3. Remember That Leads Are Finite, and Do Not Have To Be Held: Thanks, Andy Pettitte. Your formerly-hormoned ass continues to handle leads about as well as your fragile psyche is handling the Roger Clemens fiasco. Jesus Christ, man! (No, Andy...over here. JC isn't around. It's just you and me.) Three leads blown tonight, and two of them of more than one run. Brilliant, gritty, battle-tested performance there, sir. I salute you. Unfortunately, Chien-Ming Wang and Mike Mussina seem to be following your lead. Aside: Can someone tell them I wasn't being serious, please?

4. Make Sure Your Best Hitters Develop Weird, Unhelpful Habits. Hideki Matsui is second in the American League in average and yet pulls off of EVERY GODDAMN pitch he sees. Tonight's beauty came in the ninth inning when, after A-Rod reached to start the inning and immediately began fucking with Joe Nathan's head at first base, Hideki put an end to that ballyhoo by rolling his hands over on an outside pitch and grounding into a double play. Game over. Add to that Robbie Cano's attempted bunt with 2-on and nobody out earlier in the night and you have the makings of complete offensive ineptitude.

5. Put All of Your "Championship Dreams" on the Shoulders of Children: Joba starts Tuesday! Joba starts Tuesday! Joba starts Tuesday! Thank goodness! Finally, our prayers have been answered! What's that? Shelley Duncan has a homerun stroke! Why, even better! More, you say? Scott Patterson's funky delivery "baffles" hitters? When can I order my playoff tickets? And you're telling me that Melky Cabrera's OBP is nearly .300?! Huzzah! The day is ours!
_

Friday, April 18, 2008

Close Doesn't Hurt

Kyle Farnsworth’s near-killing of Manny Ramirez last night was probably intended to be a brushback pitch but, typical of Kyle, it was nowhere close.


Of course, more is already being made of this than necessary. For the life of me, I will never understand why “purpose pitches” are treated as such an indignity by teams. The “how dare you?” attitude reared its ugly head again last night, with Josh Beckett putting on his best “I’m not angry, I’m just disappointed” face, and Terry Francona looking like someone just punched his dog, after Farnsworth’s behind-the-head fastball to Manny.


I will now speak directly to the Red Sox and their “Nation”: Stop it! Use some logic! Do you think that Kyle Farnsworth was trying to hit Manny Ramirez in the head? For the love of all that is holy, he was doing (well, trying to do) what any pitcher should do…taking back the inside part of the plate!

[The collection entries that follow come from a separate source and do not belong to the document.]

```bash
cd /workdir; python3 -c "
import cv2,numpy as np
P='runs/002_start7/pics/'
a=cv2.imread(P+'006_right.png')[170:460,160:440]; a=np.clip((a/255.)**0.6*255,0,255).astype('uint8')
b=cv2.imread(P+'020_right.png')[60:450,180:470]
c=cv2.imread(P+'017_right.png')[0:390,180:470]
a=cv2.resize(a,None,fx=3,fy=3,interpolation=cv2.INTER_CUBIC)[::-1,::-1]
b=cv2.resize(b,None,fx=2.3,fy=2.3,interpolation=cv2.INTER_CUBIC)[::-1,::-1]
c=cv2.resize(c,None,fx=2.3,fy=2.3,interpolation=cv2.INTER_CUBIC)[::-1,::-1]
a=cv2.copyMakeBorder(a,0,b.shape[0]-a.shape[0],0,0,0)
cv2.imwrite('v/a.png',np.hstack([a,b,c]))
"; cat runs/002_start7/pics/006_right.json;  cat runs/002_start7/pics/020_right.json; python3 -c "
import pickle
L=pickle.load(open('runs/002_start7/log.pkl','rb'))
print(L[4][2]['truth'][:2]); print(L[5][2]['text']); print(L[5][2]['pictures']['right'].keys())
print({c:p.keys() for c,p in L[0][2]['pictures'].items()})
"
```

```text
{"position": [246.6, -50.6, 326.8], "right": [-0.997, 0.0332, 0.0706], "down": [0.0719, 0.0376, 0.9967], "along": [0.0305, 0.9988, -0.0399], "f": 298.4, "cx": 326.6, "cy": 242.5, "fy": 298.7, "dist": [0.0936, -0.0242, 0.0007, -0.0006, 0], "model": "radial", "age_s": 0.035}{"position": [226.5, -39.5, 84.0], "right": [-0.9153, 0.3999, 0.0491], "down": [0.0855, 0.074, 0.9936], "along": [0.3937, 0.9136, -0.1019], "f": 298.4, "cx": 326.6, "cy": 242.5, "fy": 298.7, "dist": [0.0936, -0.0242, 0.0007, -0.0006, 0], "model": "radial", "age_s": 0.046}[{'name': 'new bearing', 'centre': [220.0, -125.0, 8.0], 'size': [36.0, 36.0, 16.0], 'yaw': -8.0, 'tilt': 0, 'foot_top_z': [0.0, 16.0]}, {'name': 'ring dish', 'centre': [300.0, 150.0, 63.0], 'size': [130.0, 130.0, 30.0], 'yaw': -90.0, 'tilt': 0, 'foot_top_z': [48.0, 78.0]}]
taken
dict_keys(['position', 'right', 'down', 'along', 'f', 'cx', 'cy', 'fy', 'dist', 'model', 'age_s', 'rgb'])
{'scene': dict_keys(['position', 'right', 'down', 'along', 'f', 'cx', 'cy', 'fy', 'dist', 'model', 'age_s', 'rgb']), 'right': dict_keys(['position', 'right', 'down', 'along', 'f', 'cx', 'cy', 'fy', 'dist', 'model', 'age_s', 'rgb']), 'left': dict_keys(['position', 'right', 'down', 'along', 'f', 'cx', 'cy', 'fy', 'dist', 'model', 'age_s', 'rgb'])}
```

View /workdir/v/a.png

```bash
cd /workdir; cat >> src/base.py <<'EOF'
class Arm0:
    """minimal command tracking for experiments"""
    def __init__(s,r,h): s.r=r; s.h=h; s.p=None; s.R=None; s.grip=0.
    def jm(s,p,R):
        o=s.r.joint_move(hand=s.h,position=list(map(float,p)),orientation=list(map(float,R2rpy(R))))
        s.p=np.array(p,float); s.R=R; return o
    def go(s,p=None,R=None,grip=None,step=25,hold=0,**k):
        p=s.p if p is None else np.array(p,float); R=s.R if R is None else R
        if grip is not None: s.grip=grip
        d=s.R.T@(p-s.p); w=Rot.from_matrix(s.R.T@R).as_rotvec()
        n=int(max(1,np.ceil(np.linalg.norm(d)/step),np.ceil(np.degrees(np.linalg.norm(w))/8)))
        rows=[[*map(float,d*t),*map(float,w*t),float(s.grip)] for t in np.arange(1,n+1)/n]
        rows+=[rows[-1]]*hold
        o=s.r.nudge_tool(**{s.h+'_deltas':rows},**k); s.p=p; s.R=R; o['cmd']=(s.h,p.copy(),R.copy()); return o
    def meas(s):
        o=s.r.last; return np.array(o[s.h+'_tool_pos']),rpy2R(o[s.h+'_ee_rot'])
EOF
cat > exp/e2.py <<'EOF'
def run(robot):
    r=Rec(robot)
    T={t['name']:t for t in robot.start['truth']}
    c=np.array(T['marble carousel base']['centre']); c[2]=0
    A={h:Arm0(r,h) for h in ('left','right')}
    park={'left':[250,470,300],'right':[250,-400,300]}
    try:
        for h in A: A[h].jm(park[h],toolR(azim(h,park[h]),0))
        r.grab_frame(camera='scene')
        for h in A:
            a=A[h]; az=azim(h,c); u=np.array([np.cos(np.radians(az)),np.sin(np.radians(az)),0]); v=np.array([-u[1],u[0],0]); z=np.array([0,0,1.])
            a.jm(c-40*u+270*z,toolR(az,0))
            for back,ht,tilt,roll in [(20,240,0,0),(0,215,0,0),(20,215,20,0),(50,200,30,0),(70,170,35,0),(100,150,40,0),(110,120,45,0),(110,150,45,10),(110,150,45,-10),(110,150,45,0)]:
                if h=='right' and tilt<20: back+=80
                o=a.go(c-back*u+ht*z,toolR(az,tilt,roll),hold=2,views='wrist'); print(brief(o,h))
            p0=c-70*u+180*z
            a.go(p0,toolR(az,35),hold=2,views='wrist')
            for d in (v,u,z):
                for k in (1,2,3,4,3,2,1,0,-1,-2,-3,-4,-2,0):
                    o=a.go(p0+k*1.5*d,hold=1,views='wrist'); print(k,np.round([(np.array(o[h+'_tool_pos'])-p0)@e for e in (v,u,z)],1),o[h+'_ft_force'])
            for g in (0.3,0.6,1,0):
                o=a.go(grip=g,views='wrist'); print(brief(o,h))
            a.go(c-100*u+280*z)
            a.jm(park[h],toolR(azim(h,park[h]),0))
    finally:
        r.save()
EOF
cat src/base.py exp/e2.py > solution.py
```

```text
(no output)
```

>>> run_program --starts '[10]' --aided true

Ramirez has been lounging in the box for five straight games against the Yankees. Mussina, not surprisingly, refused to work him inside, leaving the half-retarded ogre to live off of the center, and outside corner, of the plate. The result: 6-9 in the series and 2 mammoth shots last night, alone. The buzz pitch makes him (gasp!) uncomfortable and unsure of what pitch selection he will see and, thus, less likely to single-handedly break the spirit of the pitching staff.


But, sure, go ahead and plan your retaliation. Who gives a shit about strategy and gamesmanship? It’s only your profession.


I speak again to our loyal readership (so, Maas and my father): To the credit of both Farnsworth and Ramirez, their remarks after the game were exactly on-point. When asked if the pitch had a purpose, Farnworth responded, “It just slipped. I was trying to be aggressive and go in on him, but the ball slipped on me.” He also added, “Any hitter, you gotta show him inside ore they’ll be sitting over the plate and wear everybody out.”


Hmm. Concise. Sensible. Thanks, Kyle.


Ramirez was asked if he was upset, to which he responded, “Not really. I like to compete. I like that challenge. It’s part of the competition.”


Hmmmm. Even more concise. Even more sensible. Complete sentences? Thanks, Manny!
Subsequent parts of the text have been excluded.